J’ai un ami tunisien, Férid El Extranjero, qui a été interdit en Tunisie. Il continue à chanter en arabe dans son groupe espagnol, Delahoja. Maintenant, il fait sa première tournée en Tunisie. J’ai repris son idée d’une chanson, une feuille, un stylo : la Libertad, c’est de pouvoir s’exprimer, de dénoncer.

Micmag : en tant qu’artiste, tu as le sentiment de poser un regard différent ?

Je laisse venir les choses naturellement. Je ne suis pas inspirée par la période de la révolution. Plusieurs rappeurs ont été arrêtés sous prétexte qu’ils fumaient de la drogue, alors qu’ils produisent un travail de grande qualité.

Moi, j’ai beaucoup écrit pendant la dictature. J’ai fait bouger les choses à l’intérieur de moi-même.

Je pense que cela parle aux jeunes et aux moins jeunes, qui retrouvent leurs premières amours de la musique engagée. Dailymotion a été censuré, surtout Facebook. Malgré les attaques, il faut pouvoir reprendre des forces.

Micmag : qu’en est-il du processus démocratique en Tunisie ?

Il avance, au niveau de la liberté d’expression. Le porte-parole a été hué, même au spectacle de Jamel Debbouze, on en a fait des blagues.

Mais au niveau du plan démocratique et économique, ce n’est pas clair. Il est normal qu’il y ait des démissions : les gens sont déçus, les actions ne correspondent pas aux discours tenus au départ. Ennahdha met des coups de bâton, il ne sait pas gérer les situations difficiles. Il y a des ruptures d’eau, des soulèvements. Les blessés de la révolution ne sont pas encore réparés.

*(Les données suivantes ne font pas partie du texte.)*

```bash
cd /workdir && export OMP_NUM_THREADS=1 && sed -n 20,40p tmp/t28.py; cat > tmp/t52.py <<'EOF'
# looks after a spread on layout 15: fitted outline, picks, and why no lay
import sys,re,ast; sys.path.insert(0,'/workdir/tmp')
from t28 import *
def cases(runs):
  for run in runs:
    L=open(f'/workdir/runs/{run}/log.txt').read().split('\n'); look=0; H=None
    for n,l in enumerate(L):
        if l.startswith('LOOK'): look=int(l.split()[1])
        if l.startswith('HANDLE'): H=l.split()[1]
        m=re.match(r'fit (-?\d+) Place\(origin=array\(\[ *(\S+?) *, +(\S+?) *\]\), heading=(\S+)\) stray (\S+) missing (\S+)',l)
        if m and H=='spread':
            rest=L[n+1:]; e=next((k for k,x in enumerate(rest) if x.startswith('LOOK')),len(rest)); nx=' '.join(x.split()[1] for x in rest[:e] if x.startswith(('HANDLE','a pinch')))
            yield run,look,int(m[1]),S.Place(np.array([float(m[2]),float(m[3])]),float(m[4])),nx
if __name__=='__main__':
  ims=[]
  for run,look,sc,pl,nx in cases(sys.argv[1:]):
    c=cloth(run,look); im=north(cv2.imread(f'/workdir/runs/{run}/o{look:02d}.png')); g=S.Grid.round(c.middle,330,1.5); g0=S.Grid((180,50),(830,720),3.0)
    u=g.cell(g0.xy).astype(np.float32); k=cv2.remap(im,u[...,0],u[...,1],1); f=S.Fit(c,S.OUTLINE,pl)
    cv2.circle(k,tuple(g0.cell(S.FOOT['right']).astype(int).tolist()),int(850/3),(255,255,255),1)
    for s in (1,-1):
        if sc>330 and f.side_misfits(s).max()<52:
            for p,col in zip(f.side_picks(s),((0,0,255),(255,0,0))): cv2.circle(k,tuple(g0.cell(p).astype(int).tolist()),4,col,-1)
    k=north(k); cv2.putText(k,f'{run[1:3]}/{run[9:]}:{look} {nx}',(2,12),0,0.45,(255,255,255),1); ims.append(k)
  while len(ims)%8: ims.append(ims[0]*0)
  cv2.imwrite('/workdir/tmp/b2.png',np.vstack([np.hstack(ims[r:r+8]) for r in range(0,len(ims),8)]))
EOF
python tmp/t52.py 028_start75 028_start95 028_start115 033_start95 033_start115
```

Micmag : et dans les pays alentour ? Est-ce que les choses avancent ?

En Libye, ils se sont pas mal débrouillés, les islamistes ont perdu. Ils ont avancé par rapport à la Tunisie.

En Egypte, je ne sais pas, je ne vois pas vraiment d’issue. Quant à la Syrie, elle est proche d’Israël et les gens en profitent pour faire n’importe quoi. Il y a beaucoup d’immigrés et comme c’est l’anarchie, chacun peut en profiter pour les vengeances personnelles.

Micmag : entre la France et la Tunisie, quel est ton ressenti ?

Un manque de soutien médiatique !

J’étais en Tunisie pendant les deux premières semaines où ont eu lieu les soulèvements. J’ai quitté le pays, pour venir dénoncer en France les massacres. Les responsables français se détachaient tous les uns après les autres. En ajoutant le discours choquant de Michèle Alliot-Marie, ça a été très dur. Il n’y a pas eu de personnalité importante qui ait dénoncé ce qui se passait dans notre petit pays.

Les Tunisiens ont essayé de se mobiliser entre eux, même si la peur de la police tunisienne, qui est plus importante à l’étranger qu’en Tunisie, en a dissuadé certains.

On a réussi à organiser des manifestations, notamment le 14 janvier.

Micmag : et maintenant, où envisages-tu ton travail ? En France, en Tunisie ?

Les énergies là-bas ne sont pas forcément positives pour ma création.

Il est important d’avoir un discours nouveau, indépendant sur la Tunisie. Plutôt que d’y rester, je préfère donner une image de mon pays.

Lorsque les gens viennent me voir pour me dire que ma musique leur donne envie d’aller en Tunisie, je me dis que peut-être les choses avancent.

Propos recueillis par Louise Logeart.